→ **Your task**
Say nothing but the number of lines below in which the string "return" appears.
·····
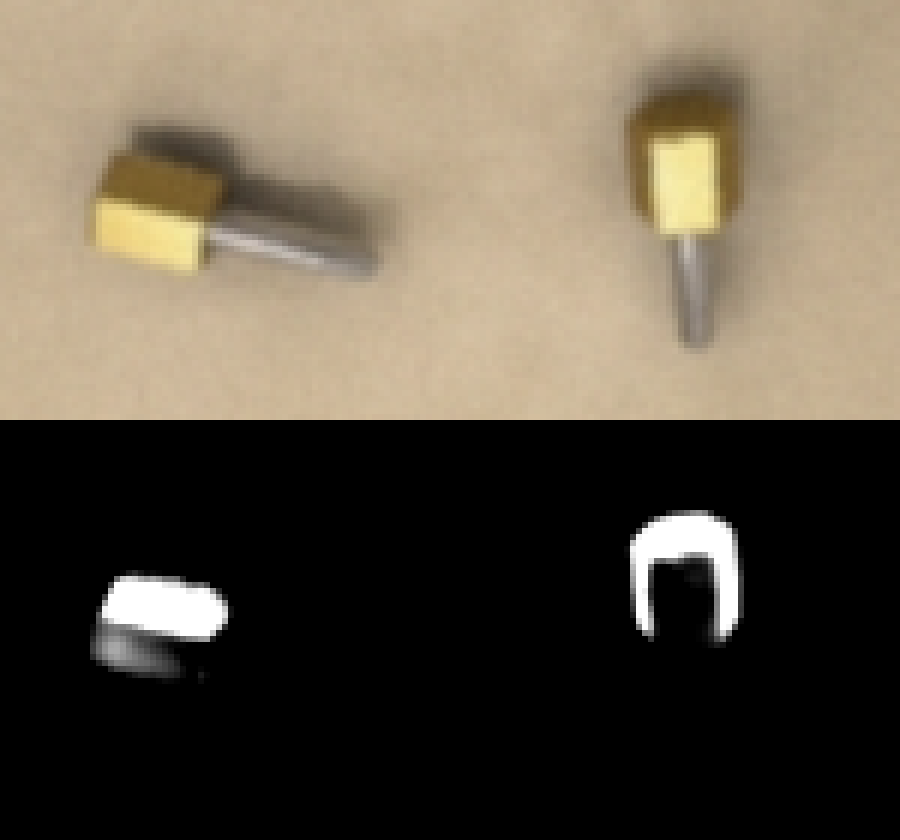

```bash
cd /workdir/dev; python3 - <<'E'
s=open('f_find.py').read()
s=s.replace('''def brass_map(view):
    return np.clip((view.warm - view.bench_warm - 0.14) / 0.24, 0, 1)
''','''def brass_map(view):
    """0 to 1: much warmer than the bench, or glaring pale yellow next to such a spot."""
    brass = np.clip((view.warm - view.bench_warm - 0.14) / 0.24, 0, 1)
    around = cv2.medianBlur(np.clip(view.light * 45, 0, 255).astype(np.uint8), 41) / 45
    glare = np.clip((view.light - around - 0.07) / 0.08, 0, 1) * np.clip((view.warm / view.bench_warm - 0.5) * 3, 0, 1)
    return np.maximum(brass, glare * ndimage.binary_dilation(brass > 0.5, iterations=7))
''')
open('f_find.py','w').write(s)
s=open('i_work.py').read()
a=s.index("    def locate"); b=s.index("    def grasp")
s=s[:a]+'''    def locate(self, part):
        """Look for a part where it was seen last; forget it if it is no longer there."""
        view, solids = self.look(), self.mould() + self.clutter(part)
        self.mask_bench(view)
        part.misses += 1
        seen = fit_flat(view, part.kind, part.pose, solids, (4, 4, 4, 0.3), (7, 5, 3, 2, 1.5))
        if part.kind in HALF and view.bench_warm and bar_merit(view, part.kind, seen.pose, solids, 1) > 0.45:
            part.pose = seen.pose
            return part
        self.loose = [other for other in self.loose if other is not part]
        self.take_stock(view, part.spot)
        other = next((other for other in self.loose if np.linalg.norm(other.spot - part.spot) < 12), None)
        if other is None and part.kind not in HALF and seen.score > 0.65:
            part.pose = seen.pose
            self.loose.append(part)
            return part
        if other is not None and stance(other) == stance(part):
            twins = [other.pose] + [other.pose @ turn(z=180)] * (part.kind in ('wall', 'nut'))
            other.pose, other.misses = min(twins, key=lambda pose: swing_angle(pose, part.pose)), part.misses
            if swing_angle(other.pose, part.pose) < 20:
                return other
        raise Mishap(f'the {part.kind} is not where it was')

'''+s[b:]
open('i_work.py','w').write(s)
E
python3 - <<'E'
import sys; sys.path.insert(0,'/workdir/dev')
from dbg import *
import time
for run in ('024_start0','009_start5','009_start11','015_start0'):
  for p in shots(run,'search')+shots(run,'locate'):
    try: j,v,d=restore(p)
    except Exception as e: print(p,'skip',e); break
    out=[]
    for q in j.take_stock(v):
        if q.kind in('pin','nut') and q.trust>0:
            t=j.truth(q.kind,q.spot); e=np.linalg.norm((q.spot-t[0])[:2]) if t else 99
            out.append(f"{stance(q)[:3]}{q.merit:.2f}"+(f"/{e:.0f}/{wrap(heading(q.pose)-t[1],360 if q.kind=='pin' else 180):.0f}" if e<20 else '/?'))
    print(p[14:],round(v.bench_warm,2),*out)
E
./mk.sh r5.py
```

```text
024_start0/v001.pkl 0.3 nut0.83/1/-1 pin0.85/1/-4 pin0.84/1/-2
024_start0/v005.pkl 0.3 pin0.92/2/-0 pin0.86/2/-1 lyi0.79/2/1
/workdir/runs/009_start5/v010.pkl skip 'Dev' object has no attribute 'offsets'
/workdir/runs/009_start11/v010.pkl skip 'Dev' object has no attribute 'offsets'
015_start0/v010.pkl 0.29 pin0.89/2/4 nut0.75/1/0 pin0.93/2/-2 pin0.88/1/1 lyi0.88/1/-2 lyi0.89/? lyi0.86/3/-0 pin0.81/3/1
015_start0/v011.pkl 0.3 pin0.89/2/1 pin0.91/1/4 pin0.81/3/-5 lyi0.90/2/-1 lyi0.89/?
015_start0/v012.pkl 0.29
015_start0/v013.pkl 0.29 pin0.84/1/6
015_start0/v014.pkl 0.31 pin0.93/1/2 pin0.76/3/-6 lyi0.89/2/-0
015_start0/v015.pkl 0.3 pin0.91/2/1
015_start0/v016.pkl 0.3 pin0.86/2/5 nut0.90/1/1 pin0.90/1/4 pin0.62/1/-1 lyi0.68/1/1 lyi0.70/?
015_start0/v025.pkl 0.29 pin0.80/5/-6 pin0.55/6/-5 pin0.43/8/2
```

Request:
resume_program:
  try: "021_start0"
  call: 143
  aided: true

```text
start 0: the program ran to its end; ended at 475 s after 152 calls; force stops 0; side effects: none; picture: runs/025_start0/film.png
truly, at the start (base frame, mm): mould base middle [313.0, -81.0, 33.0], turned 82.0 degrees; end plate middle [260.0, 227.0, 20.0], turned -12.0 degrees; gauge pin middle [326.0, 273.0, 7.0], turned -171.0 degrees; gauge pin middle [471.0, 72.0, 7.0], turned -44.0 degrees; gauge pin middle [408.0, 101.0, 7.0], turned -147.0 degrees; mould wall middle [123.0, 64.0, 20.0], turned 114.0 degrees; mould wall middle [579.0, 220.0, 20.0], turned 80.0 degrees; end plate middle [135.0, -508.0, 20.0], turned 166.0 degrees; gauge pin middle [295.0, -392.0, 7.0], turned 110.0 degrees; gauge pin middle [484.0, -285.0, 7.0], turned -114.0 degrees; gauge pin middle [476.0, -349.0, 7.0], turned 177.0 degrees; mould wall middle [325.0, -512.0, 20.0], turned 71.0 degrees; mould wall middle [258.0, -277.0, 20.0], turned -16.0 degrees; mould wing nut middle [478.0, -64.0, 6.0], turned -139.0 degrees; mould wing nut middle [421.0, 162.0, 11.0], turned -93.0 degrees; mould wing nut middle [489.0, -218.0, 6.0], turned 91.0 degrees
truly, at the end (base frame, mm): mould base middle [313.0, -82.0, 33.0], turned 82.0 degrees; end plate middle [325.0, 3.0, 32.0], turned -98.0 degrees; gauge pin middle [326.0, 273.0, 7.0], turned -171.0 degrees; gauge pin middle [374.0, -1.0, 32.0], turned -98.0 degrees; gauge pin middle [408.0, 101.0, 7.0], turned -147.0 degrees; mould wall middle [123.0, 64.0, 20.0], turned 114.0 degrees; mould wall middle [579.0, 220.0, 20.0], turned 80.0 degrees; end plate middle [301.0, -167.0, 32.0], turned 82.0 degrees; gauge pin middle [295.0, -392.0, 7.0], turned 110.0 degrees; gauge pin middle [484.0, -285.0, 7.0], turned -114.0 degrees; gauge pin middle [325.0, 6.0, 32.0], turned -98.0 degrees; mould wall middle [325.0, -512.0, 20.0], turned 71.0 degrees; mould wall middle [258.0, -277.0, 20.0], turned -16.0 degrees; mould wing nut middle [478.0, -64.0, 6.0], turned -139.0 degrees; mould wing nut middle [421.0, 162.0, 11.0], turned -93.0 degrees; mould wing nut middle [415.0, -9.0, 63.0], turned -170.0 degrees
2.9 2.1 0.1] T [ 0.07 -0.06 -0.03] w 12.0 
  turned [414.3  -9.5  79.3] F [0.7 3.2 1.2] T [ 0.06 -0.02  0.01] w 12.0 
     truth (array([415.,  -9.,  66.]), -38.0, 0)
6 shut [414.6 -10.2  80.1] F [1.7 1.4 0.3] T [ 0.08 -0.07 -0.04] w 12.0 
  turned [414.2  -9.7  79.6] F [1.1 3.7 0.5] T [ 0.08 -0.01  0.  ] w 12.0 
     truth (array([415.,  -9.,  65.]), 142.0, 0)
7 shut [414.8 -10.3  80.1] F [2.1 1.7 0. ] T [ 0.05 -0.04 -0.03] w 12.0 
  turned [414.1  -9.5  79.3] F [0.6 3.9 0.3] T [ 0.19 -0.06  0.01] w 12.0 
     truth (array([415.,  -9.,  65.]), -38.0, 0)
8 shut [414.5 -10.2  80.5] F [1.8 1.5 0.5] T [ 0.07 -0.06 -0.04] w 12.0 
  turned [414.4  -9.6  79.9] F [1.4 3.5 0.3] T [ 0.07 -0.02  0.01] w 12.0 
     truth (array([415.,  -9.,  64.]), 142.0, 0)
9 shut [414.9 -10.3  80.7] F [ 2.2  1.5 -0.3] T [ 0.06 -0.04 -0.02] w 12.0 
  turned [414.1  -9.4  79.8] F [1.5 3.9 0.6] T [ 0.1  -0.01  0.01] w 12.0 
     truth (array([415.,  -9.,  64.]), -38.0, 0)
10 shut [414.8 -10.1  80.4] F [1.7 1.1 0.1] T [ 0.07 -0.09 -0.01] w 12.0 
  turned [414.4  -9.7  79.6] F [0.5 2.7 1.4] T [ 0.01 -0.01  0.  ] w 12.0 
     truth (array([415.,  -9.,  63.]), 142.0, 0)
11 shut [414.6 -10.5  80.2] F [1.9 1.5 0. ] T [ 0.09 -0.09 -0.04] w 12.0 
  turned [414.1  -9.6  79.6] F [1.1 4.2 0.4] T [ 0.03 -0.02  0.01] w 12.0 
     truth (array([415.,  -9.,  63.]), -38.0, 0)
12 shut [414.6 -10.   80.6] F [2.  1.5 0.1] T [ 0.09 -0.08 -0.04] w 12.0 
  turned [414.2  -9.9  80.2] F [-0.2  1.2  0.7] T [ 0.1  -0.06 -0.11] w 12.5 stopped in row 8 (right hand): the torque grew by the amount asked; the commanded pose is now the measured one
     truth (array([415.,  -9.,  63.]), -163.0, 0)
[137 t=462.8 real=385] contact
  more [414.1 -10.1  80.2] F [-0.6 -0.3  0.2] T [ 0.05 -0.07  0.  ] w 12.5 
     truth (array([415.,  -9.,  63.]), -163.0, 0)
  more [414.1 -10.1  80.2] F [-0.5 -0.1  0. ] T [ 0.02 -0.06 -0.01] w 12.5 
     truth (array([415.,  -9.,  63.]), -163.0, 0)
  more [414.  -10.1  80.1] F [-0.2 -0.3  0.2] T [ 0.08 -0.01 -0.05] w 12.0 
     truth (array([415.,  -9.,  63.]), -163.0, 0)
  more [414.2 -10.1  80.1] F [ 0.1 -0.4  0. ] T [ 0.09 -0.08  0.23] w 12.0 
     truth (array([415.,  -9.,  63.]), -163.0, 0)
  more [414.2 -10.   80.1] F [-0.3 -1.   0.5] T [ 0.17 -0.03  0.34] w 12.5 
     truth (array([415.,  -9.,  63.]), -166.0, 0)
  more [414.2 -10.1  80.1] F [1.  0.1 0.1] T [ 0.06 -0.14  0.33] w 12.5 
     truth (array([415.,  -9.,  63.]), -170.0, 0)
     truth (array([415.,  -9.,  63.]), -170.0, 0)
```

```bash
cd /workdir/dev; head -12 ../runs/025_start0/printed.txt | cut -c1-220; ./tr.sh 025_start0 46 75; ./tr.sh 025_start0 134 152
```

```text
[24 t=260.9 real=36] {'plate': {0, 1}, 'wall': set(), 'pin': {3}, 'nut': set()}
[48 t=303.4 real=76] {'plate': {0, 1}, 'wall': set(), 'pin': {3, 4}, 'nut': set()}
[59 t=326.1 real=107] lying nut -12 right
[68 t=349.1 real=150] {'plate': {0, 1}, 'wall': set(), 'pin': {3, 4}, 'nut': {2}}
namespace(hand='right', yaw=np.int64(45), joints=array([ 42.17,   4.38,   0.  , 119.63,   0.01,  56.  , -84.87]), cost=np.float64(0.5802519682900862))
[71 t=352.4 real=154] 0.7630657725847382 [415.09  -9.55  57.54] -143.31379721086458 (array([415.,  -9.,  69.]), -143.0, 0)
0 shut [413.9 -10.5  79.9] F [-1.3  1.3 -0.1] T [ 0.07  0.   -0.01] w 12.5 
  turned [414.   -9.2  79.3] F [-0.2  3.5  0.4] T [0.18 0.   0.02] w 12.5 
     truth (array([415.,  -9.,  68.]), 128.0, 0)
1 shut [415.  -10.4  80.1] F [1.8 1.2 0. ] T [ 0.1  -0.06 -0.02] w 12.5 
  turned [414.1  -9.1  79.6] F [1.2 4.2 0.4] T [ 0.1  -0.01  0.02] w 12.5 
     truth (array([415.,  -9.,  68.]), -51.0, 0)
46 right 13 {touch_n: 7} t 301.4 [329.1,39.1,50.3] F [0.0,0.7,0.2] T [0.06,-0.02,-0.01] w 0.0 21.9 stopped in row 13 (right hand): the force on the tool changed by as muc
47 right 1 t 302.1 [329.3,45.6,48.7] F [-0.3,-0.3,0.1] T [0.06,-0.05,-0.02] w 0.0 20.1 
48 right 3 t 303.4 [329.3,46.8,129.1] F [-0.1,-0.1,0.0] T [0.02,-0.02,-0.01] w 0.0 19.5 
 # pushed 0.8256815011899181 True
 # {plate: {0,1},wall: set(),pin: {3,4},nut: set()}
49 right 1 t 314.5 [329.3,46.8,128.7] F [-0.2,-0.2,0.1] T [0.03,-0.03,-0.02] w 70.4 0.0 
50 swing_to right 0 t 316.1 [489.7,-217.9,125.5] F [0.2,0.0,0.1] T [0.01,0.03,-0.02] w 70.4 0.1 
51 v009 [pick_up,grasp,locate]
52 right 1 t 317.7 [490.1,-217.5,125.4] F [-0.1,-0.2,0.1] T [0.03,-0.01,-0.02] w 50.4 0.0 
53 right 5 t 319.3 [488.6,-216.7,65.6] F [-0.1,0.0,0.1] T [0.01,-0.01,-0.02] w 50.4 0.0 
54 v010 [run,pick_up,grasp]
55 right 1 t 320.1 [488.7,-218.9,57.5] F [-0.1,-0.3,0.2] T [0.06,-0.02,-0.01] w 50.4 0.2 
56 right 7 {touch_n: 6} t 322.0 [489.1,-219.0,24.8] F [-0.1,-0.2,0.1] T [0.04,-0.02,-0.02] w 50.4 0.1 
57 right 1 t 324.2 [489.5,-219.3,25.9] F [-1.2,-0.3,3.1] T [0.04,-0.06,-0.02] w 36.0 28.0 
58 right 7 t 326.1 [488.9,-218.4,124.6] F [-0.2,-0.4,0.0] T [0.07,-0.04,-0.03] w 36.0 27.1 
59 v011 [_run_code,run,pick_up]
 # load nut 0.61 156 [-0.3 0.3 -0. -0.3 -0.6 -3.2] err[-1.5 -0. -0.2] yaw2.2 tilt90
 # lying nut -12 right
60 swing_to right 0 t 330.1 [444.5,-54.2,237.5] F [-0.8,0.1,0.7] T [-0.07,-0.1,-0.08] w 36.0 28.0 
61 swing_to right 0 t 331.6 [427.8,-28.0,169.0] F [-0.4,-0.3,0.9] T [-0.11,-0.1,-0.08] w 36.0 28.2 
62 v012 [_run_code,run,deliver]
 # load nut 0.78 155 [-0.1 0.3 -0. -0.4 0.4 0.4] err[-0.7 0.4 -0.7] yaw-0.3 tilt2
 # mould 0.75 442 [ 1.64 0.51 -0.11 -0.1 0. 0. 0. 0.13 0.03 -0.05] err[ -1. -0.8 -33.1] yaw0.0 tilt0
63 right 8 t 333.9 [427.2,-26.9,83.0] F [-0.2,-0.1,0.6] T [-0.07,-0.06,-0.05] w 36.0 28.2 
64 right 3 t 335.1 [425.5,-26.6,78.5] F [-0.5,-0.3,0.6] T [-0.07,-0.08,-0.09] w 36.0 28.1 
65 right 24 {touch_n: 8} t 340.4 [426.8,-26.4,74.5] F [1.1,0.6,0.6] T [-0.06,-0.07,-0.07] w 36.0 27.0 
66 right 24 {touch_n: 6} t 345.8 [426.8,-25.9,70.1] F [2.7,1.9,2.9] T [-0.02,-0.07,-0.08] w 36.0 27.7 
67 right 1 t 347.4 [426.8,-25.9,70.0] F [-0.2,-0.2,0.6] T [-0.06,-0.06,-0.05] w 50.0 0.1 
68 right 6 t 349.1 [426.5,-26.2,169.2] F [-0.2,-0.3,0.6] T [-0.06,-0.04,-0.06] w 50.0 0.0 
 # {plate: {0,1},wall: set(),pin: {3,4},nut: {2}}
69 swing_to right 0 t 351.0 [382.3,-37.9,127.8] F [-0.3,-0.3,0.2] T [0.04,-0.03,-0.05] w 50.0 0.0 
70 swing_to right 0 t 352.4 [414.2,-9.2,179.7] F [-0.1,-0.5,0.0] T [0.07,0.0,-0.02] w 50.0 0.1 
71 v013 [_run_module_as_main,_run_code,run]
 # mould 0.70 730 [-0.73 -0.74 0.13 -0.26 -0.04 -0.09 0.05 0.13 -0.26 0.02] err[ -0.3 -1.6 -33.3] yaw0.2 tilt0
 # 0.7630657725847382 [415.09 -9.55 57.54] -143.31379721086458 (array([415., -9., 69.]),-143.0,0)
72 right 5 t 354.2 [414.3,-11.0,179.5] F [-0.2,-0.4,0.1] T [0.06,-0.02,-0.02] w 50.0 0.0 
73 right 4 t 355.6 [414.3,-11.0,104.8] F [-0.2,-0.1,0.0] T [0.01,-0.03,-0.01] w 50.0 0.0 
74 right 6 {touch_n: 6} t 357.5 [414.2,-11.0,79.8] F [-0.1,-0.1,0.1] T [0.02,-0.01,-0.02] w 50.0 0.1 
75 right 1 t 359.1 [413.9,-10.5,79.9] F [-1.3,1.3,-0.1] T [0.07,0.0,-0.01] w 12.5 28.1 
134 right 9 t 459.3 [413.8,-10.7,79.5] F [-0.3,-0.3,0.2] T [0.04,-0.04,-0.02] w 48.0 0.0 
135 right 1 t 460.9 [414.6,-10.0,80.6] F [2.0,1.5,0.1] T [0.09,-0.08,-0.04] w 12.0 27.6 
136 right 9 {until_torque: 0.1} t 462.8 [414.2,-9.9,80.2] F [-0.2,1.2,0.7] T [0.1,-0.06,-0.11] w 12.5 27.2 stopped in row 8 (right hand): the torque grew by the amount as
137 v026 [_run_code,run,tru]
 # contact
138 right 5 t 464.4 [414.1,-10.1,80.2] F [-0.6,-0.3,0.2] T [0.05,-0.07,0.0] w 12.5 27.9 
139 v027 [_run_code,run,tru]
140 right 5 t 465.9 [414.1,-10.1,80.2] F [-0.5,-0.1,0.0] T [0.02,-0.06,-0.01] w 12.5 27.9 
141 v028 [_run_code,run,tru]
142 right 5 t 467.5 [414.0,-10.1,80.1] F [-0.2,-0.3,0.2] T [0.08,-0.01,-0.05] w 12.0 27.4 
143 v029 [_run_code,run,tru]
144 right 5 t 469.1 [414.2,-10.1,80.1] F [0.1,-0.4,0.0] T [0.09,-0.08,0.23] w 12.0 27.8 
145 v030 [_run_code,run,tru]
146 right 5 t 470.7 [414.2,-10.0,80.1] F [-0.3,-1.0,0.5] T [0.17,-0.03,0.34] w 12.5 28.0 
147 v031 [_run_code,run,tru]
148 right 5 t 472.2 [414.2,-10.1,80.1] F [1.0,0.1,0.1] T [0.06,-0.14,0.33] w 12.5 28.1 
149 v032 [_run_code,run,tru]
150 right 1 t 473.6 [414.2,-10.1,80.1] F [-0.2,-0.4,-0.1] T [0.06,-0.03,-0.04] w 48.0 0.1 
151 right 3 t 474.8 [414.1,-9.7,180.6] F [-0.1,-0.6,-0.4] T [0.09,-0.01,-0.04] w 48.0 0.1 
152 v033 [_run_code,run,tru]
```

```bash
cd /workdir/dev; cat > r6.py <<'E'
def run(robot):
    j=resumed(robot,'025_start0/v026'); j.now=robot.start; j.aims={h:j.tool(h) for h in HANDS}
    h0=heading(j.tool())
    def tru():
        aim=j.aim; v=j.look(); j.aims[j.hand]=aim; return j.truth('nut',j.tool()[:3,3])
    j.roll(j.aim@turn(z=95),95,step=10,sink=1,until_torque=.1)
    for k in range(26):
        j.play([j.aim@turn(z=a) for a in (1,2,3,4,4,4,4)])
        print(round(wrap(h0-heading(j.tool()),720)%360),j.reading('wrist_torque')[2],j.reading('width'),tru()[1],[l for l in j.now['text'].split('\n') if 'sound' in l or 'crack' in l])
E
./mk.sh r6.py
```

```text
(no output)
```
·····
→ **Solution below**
6